As I poke around in my various sources I get more of the same. The word comes to us because 1100 years ago the Holy Roman Empire was fighting with Slavic people and taking many of them prisoner.

But nothing about the word actually meaning “noble.”

Nothing at least until I get to the American Heritage Dictionary.  There it indicates that Slavic was what the Slavic peoples called themselves.

Now we’re getting somewhere; one wouldn’t expect them to call themselves anything that was degrading.

I’m told that that the root comes from an Indo-European word meaning “to hear.” Thus we might consider Slavic as the name of a people who considered themselves noteworthy, people you’d have heard about.
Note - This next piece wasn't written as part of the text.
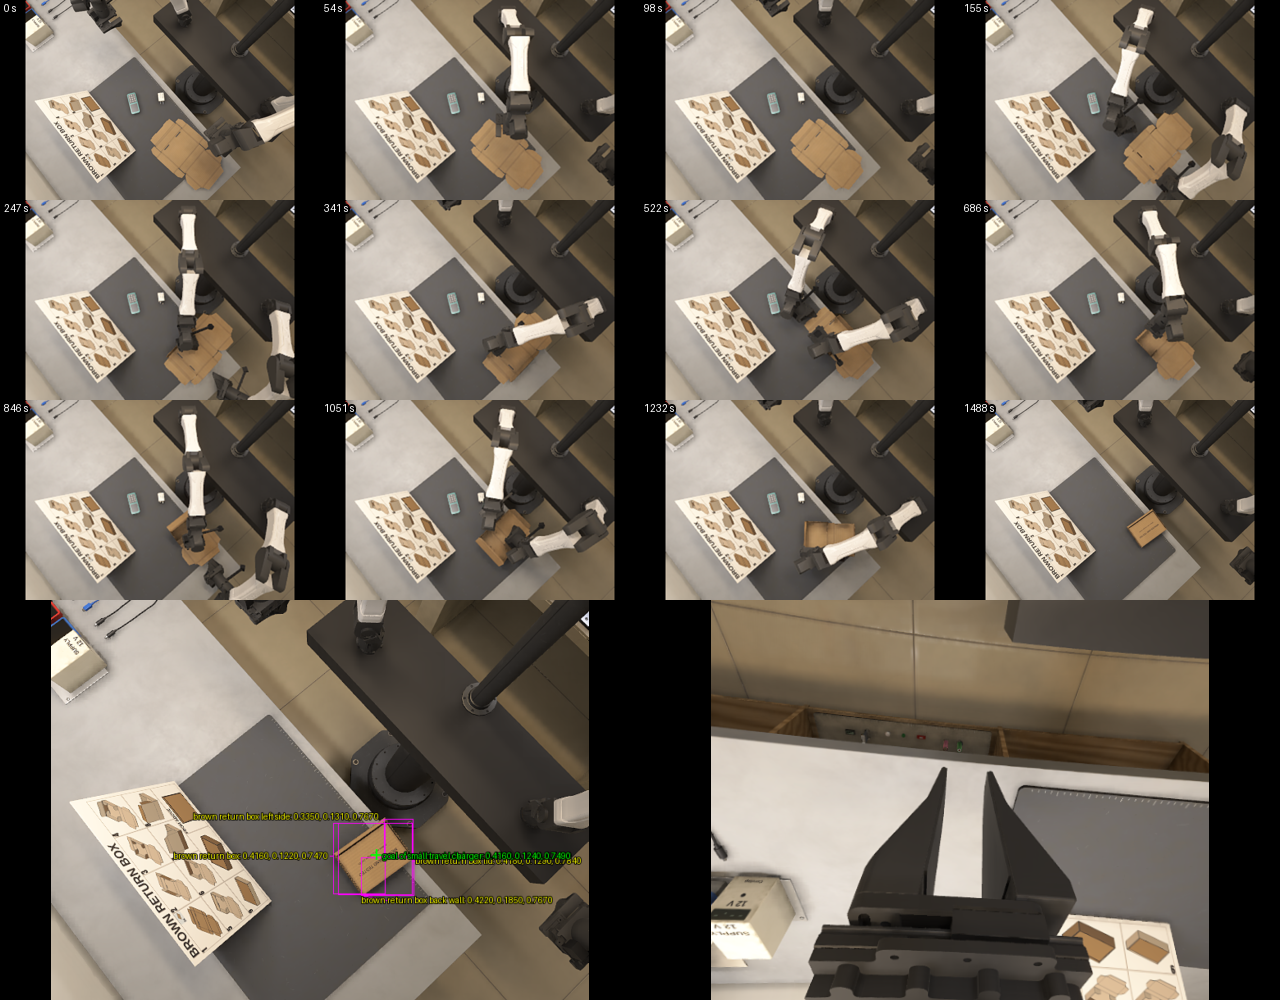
And yet the Century Dictionary directly counters this claim saying “the ordinary derivation from Old Bulgarian slovo, a word, or slava, glory, fame, is untenable.”

2 Comments »

Comment by J P Maher

March 4, 2010 @ 12:45 pm

The etymology linking SLAVE and SLAV is legitimate, but often garbled or misrepresented. The Century Dictionary is a fine work, but this entry was written by someone who didn’t know Slavic languages well.
SLAVONI (mediaeval Latin), SCHIAVONI (Italian /Tuscan) are in fact related, but the connection is that Christian Venice and Ragusa (Dubrovnik) sold a lot of Slav girls and boys to the Muslim Arabs [ain’t religion grand?], who borrowed the ethnic term as SAQLAB, meaning “blond”, like Cuban Spanish POLACO “blond”, from “Pole/ Polak.” In Friulian, just north of Venice, SCLAV is to be translated ‘Slav’ or ‘slave’, depending on context.
Cf. Finnish ORJA ‘slave’ < ARYA’ Iranian’ (Aryans who stayed in the north, not migrating to Persia: their descendants the Scyths, Sarmatians etc.). Of. also Old English WEALH ‘foreigner, Briton, slave’, plural WALAS ‘Wales’.
The Byzantine Greeks ca. A. D. 500 had taken as SKLAVENI the Slavic word *SLOVENE (tri-syllabic) ‘Slavs'. In our day, the people of Carniola /Slovenia, are not to be confused with that original Slavic *SLOVENE, ethnonym for “us” – those whose languages makes sense”—SLOVO ‘word, speech’.
The Roman Church, recognized that mediaeval SLAVUS / SCLAVUS ( Byzantine Greek SKLAVOS, SKLAVENI ) was not classical, and so replaced it with classical Latin SERVUS. The pope signs his letters “Servus Servorum Dei”, misleadingly translated as ‘servant of the servants of God.’ Classical SERVUS is ‘slave.’
Student slang has spread ecclesiastical Latin SERVUS far beyond Italy. Poles use it. Germans, Hungarians, too; the latter spell it SZERVUSZ.
The Venetian equivalent of Friulian SCLAV and Tuscan SCHIAVO is SCIAO [pronounced S -CH - AH - O] was used, like Swedish Tjaenare ‘your servant’ German DIENER) is a stance executed with a click of the heels and snap of the head. The Austrians spread Italian CIAO far and wide. Venice was Austrian-controlled from 1798 until 1870. Southern Italian got it later, through movies on WW I, fought in the Veneto region. South Italians that I knew in upstate NY and in Brooklyn in the 1950s didn’t use “ciao” (or drink espresso). CIAO.
Rick Steves, the travel guru, confuses Slovenia with Slavonia (Italian Latin, for ‘Slav country’ to the east. George W Bush confused Slovakia and Slovenia. (Obama thinks there is an Austrian language.)
Cognates are English LISTEN and LOUD, and German LUD-WIG "famous in Battle".

Comment by G Baker

June 21, 2010 @ 7:22 pm

Very good introduction and excellent comment by Mr Palmer. Thank you all round.